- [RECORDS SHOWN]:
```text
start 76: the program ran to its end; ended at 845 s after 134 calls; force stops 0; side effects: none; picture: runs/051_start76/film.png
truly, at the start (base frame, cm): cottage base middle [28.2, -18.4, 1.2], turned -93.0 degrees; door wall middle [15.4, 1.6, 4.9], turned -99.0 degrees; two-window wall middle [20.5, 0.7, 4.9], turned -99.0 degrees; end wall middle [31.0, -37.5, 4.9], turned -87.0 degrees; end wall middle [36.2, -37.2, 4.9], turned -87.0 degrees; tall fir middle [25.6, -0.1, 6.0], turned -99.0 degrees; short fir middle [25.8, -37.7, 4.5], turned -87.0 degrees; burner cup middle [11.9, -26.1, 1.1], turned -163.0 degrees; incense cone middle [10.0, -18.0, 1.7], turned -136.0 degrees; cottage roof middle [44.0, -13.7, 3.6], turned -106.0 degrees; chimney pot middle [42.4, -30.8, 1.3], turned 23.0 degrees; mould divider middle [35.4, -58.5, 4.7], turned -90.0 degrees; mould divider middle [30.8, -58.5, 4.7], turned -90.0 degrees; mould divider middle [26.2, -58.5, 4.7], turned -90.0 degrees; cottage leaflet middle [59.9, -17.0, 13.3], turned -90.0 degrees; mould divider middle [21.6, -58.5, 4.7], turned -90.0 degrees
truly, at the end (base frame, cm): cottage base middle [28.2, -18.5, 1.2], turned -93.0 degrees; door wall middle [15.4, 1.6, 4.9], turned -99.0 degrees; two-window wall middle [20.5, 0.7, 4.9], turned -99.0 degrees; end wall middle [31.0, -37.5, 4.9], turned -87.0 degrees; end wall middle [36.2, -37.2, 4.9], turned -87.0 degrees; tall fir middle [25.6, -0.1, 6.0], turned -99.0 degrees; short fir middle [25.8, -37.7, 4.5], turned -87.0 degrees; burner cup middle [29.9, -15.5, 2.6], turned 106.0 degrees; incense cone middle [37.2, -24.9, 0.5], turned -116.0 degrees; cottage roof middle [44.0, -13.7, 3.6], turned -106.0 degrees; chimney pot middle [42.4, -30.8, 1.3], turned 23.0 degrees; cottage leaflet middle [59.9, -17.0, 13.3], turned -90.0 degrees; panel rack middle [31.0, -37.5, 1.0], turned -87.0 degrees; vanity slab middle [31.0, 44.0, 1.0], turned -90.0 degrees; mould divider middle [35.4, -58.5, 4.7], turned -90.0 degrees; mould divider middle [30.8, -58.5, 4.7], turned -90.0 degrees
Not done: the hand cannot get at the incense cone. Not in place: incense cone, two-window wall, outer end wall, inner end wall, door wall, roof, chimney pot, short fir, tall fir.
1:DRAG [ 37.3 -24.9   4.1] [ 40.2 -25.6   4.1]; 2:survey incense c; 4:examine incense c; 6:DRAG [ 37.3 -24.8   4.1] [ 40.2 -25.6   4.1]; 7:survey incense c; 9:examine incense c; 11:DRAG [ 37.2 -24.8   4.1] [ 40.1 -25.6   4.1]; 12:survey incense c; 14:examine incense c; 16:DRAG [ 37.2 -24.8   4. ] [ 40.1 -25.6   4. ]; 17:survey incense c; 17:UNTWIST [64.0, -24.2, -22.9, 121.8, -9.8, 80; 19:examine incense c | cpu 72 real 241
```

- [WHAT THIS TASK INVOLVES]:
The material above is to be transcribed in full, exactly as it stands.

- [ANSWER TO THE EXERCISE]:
```text
start 76: the program ran to its end; ended at 845 s after 134 calls; force stops 0; side effects: none; picture: runs/051_start76/film.png
truly, at the start (base frame, cm): cottage base middle [28.2, -18.4, 1.2], turned -93.0 degrees; door wall middle [15.4, 1.6, 4.9], turned -99.0 degrees; two-window wall middle [20.5, 0.7, 4.9], turned -99.0 degrees; end wall middle [31.0, -37.5, 4.9], turned -87.0 degrees; end wall middle [36.2, -37.2, 4.9], turned -87.0 degrees; tall fir middle [25.6, -0.1, 6.0], turned -99.0 degrees; short fir middle [25.8, -37.7, 4.5], turned -87.0 degrees; burner cup middle [11.9, -26.1, 1.1], turned -163.0 degrees; incense cone middle [10.0, -18.0, 1.7], turned -136.0 degrees; cottage roof middle [44.0, -13.7, 3.6], turned -106.0 degrees; chimney pot middle [42.4, -30.8, 1.3], turned 23.0 degrees; mould divider middle [35.4, -58.5, 4.7], turned -90.0 degrees; mould divider middle [30.8, -58.5, 4.7], turned -90.0 degrees; mould divider middle [26.2, -58.5, 4.7], turned -90.0 degrees; cottage leaflet middle [59.9, -17.0, 13.3], turned -90.0 degrees; mould divider middle [21.6, -58.5, 4.7], turned -90.0 degrees
truly, at the end (base frame, cm): cottage base middle [28.2, -18.5, 1.2], turned -93.0 degrees; door wall middle [15.4, 1.6, 4.9], turned -99.0 degrees; two-window wall middle [20.5, 0.7, 4.9], turned -99.0 degrees; end wall middle [31.0, -37.5, 4.9], turned -87.0 degrees; end wall middle [36.2, -37.2, 4.9], turned -87.0 degrees; tall fir middle [25.6, -0.1, 6.0], turned -99.0 degrees; short fir middle [25.8, -37.7, 4.5], turned -87.0 degrees; burner cup middle [29.9, -15.5, 2.6], turned 106.0 degrees; incense cone middle [37.2, -24.9, 0.5], turned -116.0 degrees; cottage roof middle [44.0, -13.7, 3.6], turned -106.0 degrees; chimney pot middle [42.4, -30.8, 1.3], turned 23.0 degrees; cottage leaflet middle [59.9, -17.0, 13.3], turned -90.0 degrees; panel rack middle [31.0, -37.5, 1.0], turned -87.0 degrees; vanity slab middle [31.0, 44.0, 1.0], turned -90.0 degrees; mould divider middle [35.4, -58.5, 4.7], turned -90.0 degrees; mould divider middle [30.8, -58.5, 4.7], turned -90.0 degrees
Not done: the hand cannot get at the incense cone. Not in place: incense cone, two-window wall, outer end wall, inner end wall, door wall, roof, chimney pot, short fir, tall fir.
1:DRAG [ 37.3 -24.9   4.1] [ 40.2 -25.6   4.1]; 2:survey incense c; 4:examine incense c; 6:DRAG [ 37.3 -24.8   4.1] [ 40.2 -25.6   4.1]; 7:survey incense c; 9:examine incense c; 11:DRAG [ 37.2 -24.8   4.1] [ 40.1 -25.6   4.1]; 12:survey incense c; 14:examine incense c; 16:DRAG [ 37.2 -24.8   4. ] [ 40.1 -25.6   4. ]; 17:survey incense c; 17:UNTWIST [64.0, -24.2, -22.9, 121.8, -9.8, 80; 19:examine incense c | cpu 72 real 241
```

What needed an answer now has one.